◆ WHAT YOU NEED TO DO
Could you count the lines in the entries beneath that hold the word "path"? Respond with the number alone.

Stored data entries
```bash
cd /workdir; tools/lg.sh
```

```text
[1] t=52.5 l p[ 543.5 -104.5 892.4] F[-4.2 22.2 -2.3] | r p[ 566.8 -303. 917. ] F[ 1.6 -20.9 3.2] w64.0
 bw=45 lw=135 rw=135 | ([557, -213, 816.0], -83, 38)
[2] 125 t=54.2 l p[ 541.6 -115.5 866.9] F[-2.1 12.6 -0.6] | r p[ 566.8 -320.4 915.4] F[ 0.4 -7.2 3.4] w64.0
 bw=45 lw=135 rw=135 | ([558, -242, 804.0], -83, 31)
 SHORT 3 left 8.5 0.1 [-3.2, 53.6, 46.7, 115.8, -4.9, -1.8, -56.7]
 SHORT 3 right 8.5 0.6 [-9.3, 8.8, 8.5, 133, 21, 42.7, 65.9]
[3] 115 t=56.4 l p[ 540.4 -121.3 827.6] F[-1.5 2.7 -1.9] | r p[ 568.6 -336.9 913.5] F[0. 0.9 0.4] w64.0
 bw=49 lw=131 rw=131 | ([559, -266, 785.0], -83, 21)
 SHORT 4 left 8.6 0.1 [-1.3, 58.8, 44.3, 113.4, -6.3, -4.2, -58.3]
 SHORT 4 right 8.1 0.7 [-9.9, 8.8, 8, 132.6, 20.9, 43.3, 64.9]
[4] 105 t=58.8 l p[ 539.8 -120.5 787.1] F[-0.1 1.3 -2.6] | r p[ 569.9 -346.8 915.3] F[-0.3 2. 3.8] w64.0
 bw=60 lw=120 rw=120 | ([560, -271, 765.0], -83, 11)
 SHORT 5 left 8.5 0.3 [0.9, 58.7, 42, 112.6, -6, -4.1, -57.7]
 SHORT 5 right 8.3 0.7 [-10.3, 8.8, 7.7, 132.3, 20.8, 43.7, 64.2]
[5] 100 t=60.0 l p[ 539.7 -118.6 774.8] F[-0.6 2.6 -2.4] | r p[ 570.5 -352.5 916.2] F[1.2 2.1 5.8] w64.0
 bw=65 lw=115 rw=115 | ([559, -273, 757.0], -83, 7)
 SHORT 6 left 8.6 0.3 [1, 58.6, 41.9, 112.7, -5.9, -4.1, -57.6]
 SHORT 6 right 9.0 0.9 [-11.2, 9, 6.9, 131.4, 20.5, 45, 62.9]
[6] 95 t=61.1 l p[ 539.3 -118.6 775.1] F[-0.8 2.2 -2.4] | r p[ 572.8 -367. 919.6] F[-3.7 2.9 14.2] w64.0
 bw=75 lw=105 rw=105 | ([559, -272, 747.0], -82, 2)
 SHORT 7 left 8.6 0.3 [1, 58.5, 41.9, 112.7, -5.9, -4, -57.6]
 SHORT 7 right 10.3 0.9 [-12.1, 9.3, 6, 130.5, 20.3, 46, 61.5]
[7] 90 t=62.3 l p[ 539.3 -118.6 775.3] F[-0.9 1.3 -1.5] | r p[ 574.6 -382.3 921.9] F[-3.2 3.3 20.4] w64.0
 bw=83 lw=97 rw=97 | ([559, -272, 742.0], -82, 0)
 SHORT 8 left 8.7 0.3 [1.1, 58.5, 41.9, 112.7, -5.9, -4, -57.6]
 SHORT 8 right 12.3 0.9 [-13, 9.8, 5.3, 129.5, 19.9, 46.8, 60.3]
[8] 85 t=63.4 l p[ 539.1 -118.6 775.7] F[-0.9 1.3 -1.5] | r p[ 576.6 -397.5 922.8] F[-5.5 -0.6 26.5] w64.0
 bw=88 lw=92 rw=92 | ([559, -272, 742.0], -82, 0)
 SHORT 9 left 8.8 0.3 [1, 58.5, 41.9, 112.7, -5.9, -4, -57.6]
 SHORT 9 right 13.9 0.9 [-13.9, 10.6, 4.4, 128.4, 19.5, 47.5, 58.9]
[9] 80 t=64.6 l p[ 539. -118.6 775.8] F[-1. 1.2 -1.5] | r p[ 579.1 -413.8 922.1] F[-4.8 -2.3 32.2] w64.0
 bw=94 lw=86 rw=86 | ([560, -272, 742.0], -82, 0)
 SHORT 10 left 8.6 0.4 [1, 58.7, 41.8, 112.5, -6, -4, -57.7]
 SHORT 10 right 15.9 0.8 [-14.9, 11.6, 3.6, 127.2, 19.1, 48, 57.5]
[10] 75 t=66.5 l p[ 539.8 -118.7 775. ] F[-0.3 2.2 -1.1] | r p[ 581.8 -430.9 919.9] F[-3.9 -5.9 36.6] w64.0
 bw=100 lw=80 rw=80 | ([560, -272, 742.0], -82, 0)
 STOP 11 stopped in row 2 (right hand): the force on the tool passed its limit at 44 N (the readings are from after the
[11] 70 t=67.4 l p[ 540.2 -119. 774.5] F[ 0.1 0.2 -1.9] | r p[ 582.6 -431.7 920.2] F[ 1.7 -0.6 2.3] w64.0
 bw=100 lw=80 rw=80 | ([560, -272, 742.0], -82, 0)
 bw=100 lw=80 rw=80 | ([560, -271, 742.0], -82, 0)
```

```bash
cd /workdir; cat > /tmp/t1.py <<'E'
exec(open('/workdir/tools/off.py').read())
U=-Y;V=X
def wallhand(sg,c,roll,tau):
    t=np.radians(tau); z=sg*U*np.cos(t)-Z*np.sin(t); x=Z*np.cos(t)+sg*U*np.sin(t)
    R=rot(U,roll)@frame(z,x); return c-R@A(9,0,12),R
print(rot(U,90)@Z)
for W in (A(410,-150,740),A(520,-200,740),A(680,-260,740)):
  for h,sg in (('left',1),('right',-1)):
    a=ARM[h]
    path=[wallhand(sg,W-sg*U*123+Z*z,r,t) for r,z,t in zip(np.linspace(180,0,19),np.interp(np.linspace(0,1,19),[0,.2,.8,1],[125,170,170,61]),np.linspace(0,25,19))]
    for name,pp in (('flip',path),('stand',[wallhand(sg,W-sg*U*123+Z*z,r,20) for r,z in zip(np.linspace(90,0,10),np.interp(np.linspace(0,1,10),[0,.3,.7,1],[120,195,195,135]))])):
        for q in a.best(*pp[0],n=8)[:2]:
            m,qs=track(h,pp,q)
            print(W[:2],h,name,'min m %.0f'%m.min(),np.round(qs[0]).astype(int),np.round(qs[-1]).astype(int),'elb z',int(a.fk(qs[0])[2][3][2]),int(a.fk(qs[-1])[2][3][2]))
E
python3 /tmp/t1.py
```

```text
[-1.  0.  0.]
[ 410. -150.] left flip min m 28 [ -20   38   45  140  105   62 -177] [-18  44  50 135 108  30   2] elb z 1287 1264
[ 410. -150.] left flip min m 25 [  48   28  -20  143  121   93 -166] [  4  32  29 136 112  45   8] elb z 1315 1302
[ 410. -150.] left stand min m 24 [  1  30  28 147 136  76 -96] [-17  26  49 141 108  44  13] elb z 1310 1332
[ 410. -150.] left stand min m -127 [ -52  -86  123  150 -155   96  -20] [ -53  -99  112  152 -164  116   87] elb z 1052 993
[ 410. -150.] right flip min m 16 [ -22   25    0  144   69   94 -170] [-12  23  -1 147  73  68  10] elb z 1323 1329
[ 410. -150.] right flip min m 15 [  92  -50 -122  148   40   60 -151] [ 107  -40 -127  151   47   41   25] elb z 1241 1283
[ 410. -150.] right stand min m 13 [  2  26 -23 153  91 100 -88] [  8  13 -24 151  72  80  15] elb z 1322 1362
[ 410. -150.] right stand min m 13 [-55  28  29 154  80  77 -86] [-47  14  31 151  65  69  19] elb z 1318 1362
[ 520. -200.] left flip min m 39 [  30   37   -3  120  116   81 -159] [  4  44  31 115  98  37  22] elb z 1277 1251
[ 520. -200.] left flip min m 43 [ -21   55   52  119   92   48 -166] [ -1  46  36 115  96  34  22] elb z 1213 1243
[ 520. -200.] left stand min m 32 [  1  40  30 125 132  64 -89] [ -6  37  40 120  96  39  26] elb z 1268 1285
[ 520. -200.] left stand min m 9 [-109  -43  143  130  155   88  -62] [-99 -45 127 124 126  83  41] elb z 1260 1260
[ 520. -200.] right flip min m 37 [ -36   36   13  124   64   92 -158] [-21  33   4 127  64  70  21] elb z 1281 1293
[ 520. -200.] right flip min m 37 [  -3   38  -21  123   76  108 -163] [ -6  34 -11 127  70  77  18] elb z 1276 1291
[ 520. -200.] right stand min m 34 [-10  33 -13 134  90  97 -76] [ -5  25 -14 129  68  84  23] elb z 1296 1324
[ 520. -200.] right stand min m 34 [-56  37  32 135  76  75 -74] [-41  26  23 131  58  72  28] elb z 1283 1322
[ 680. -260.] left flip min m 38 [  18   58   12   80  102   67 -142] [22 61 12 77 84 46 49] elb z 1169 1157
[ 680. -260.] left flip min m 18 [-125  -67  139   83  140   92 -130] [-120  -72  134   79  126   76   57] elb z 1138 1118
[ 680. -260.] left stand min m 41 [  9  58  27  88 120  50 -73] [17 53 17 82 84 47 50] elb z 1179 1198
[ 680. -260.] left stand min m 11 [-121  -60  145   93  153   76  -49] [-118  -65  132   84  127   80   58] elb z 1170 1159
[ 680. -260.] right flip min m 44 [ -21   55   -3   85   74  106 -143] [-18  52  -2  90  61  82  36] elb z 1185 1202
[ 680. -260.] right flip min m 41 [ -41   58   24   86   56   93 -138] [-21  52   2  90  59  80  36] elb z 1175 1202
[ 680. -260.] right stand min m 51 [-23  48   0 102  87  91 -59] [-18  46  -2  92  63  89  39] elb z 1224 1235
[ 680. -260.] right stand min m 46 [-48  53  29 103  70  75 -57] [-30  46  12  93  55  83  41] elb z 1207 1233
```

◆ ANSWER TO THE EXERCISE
2